Айлин смотрит на молодых поваров – те готовят, сидя к старикам спиной. Они тоже обсуждают соль, и далее Айлин видит, что один из них насыпает щепотку в рис.


Они работают ложками в приятном аромате басмати [82]. Фрея и Жан-Клод едят, усевшись на полу, и слушают стариков, а сами больше помалкивают. Время от времени они склоняют головы друг к другу и переговариваются, отключаясь от застольной беседы. Айлин видит, как они целуются.

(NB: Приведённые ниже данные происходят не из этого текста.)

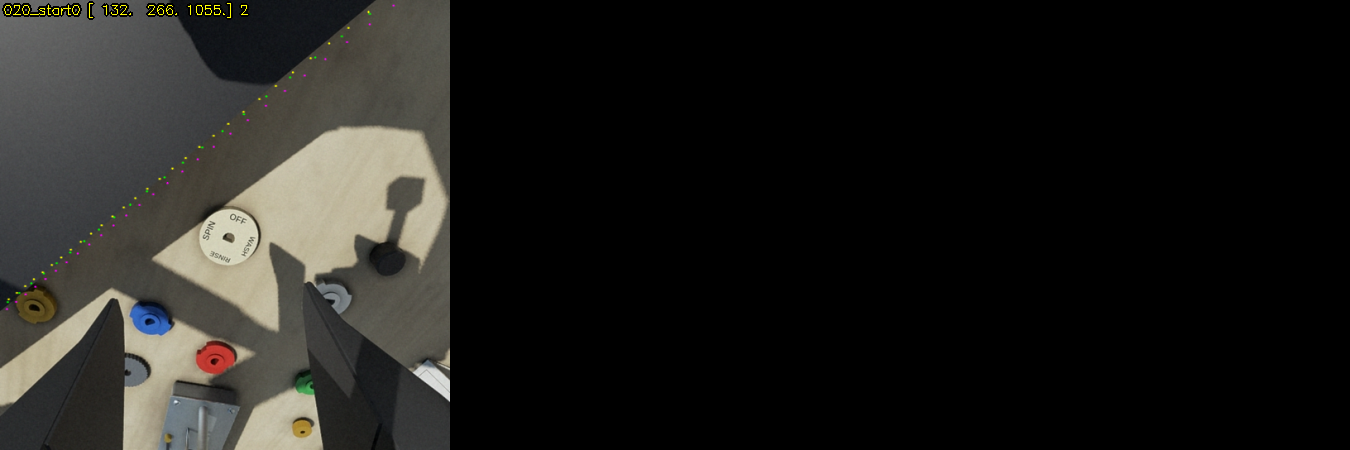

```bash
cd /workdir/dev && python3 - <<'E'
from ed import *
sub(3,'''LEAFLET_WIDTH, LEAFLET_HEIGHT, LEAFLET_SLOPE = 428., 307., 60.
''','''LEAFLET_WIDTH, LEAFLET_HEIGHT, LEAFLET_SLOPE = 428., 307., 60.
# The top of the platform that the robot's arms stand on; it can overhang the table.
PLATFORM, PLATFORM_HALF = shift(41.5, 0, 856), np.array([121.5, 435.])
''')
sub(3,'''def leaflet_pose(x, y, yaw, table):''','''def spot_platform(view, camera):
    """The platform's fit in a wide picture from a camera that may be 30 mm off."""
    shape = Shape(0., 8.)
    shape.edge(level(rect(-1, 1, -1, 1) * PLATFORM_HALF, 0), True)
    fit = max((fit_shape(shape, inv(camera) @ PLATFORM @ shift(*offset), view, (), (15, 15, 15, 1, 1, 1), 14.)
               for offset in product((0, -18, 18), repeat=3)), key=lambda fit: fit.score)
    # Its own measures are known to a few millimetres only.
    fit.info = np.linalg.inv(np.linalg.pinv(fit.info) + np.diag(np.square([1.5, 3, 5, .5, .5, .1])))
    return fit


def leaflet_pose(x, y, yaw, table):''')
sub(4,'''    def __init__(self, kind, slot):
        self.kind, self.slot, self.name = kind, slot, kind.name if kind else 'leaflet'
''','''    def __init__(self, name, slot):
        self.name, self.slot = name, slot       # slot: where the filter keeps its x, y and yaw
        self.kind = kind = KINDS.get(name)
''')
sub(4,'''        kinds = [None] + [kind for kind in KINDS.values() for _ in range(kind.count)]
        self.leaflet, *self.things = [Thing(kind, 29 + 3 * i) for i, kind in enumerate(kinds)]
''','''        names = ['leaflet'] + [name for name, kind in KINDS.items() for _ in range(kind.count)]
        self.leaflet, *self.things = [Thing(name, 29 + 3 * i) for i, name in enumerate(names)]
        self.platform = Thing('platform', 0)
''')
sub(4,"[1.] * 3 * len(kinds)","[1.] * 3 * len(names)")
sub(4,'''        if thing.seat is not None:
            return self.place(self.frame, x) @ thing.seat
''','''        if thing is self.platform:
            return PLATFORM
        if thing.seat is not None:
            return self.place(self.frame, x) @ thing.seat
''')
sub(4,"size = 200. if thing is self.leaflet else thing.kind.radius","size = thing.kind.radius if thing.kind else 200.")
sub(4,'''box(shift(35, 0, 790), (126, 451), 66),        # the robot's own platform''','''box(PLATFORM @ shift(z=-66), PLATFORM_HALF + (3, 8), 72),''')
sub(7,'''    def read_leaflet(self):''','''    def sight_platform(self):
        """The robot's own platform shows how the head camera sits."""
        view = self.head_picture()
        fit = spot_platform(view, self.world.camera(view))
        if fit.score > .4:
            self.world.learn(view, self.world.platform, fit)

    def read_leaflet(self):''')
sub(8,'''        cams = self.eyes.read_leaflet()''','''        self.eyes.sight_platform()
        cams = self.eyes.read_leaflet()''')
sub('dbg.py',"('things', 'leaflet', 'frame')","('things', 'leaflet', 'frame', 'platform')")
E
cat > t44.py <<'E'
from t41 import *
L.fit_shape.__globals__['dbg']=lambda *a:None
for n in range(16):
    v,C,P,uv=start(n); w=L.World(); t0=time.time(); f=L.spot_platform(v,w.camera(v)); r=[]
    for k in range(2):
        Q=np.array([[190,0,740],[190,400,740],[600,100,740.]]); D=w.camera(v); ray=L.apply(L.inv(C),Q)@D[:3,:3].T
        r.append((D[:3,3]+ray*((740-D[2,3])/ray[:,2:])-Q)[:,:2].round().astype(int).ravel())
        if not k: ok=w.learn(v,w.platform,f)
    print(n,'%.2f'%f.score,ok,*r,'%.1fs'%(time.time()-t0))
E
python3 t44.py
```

Она улыбается. Она не видела людей настолько молодых уже довольно давно. Затем она видит сквозь их отражения на куполе кабины лед, блестящий снаружи в свете звезд. Этот лед наводит на иные мысли. Но парочка не смотрит в окно. А если и посмотрит, то они еще слишком молоды и еще не верят в смерть по-настоящему. Они еще слишком беспечны.

Роджер замечает, что она смотрит на молодых великанов, и улыбается ей. Она видит, что он любит эту парочку. Они – его друзья. Когда Фрея и Жан-Клод прощаются с ними перед сном и, пригибаясь, уходят в свои крошечные каютки в носовой части судна, Роджер целует свои пальцы и похлопывает их по голове, когда они проходят мимо.

Старики доедают свои порции, а потом сидят, глядя в окно и потягивая горячий шоколад с мятным шнапсом.